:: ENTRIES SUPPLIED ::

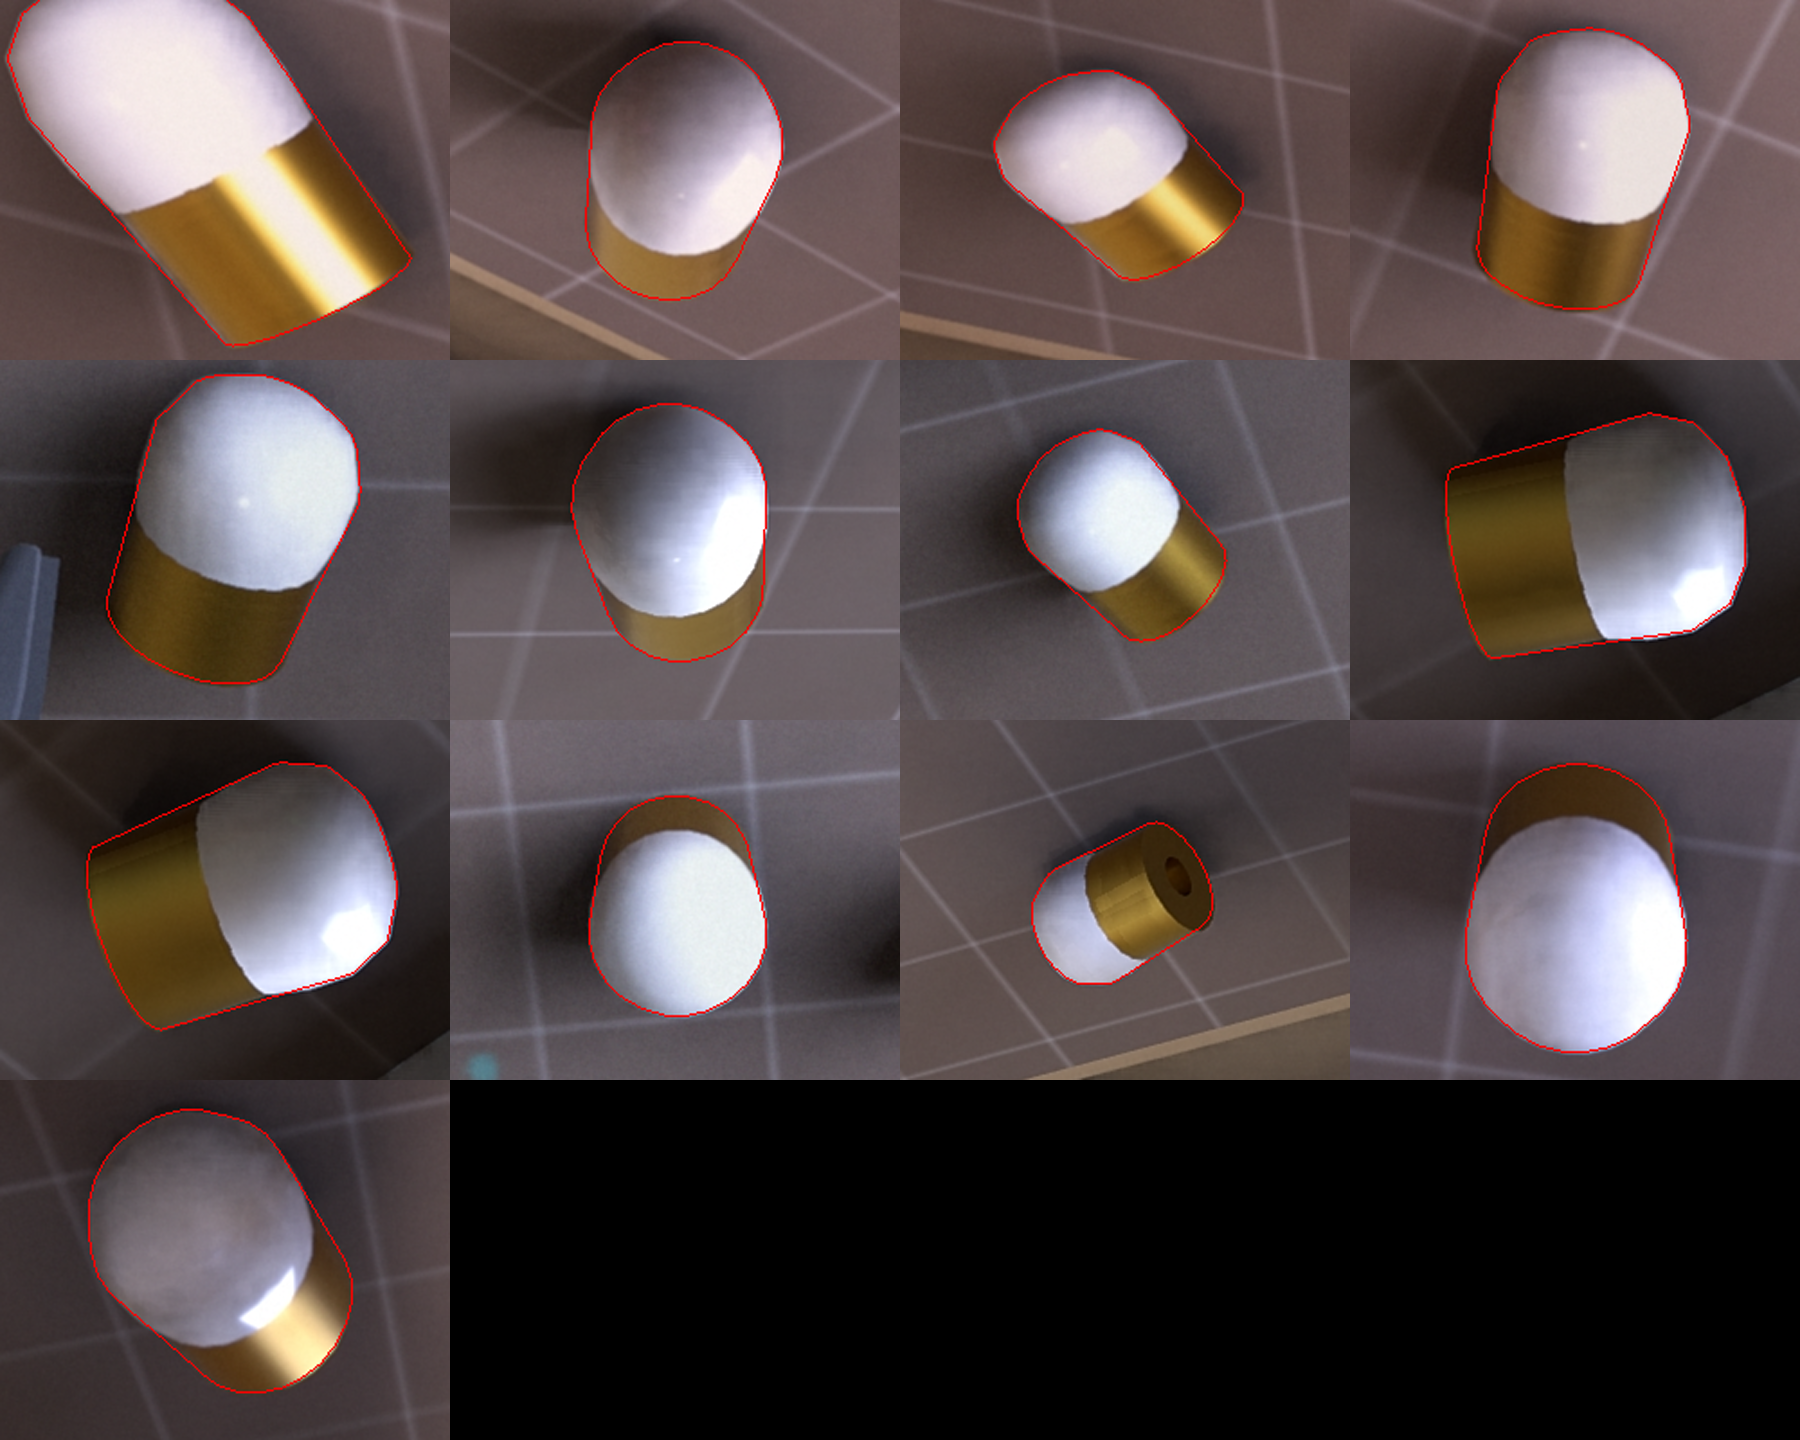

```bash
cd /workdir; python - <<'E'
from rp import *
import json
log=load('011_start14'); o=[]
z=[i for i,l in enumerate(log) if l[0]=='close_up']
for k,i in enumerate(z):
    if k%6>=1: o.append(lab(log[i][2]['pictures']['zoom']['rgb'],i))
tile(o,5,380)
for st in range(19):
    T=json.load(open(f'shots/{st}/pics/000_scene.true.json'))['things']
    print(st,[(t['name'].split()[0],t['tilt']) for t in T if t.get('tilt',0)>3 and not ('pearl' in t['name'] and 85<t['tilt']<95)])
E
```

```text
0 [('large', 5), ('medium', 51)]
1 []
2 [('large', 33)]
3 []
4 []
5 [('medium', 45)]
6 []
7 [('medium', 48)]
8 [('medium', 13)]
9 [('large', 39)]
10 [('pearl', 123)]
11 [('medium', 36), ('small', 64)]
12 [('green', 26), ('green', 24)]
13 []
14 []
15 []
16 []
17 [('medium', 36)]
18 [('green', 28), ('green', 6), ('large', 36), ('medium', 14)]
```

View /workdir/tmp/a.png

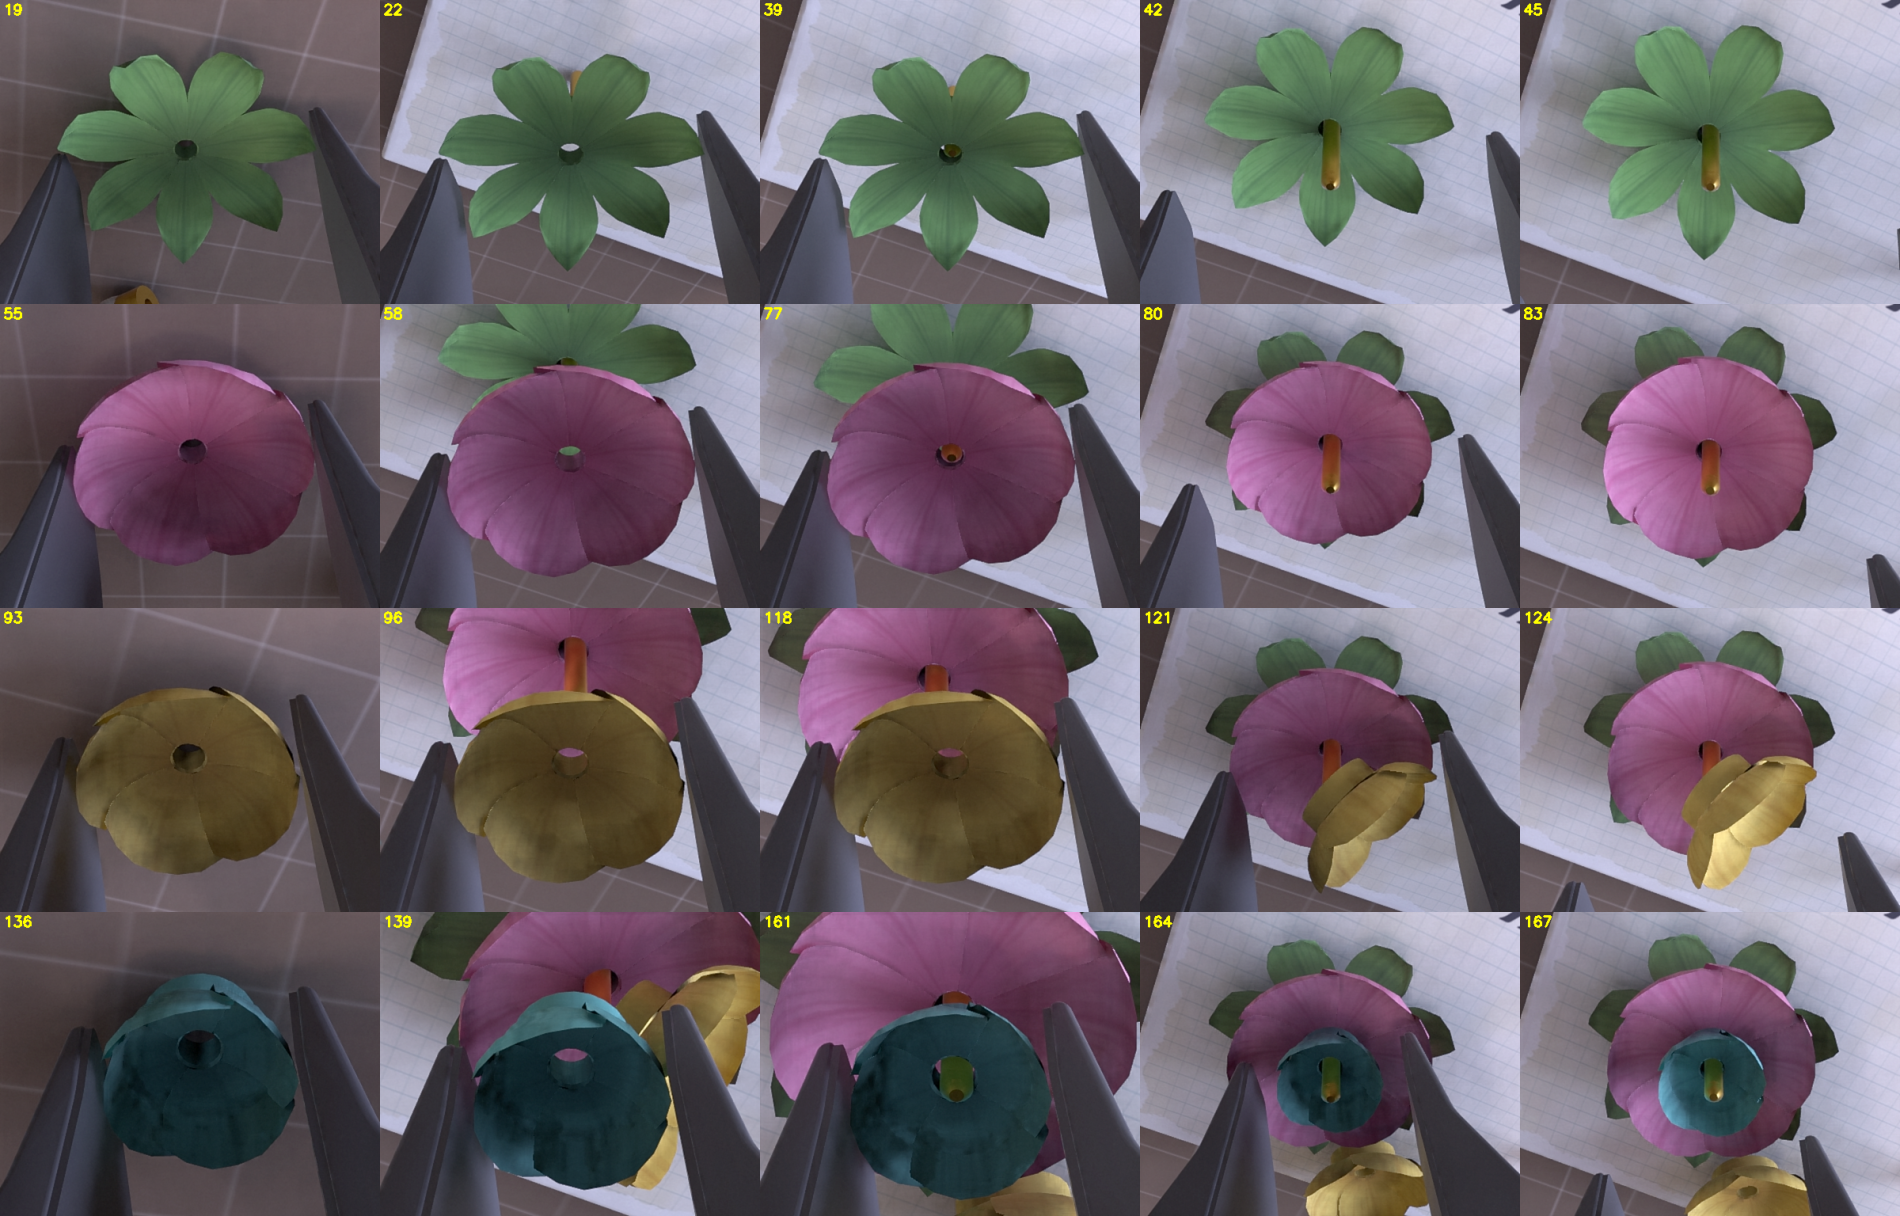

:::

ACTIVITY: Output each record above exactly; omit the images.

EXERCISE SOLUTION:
```bash
cd /workdir; python - <<'E'
from rp import *
import json
log=load('011_start14'); o=[]
z=[i for i,l in enumerate(log) if l[0]=='close_up']
for k,i in enumerate(z):
    if k%6>=1: o.append(lab(log[i][2]['pictures']['zoom']['rgb'],i))
tile(o,5,380)
for st in range(19):
    T=json.load(open(f'shots/{st}/pics/000_scene.true.json'))['things']
    print(st,[(t['name'].split()[0],t['tilt']) for t in T if t.get('tilt',0)>3 and not ('pearl' in t['name'] and 85<t['tilt']<95)])
E
```

```text
0 [('large', 5), ('medium', 51)]
1 []
2 [('large', 33)]
3 []
4 []
5 [('medium', 45)]
6 []
7 [('medium', 48)]
8 [('medium', 13)]
9 [('large', 39)]
10 [('pearl', 123)]
11 [('medium', 36), ('small', 64)]
12 [('green', 26), ('green', 24)]
13 []
14 []
15 []
16 []
17 [('medium', 36)]
18 [('green', 28), ('green', 6), ('large', 36), ('medium', 14)]
```

View /workdir/tmp/a.png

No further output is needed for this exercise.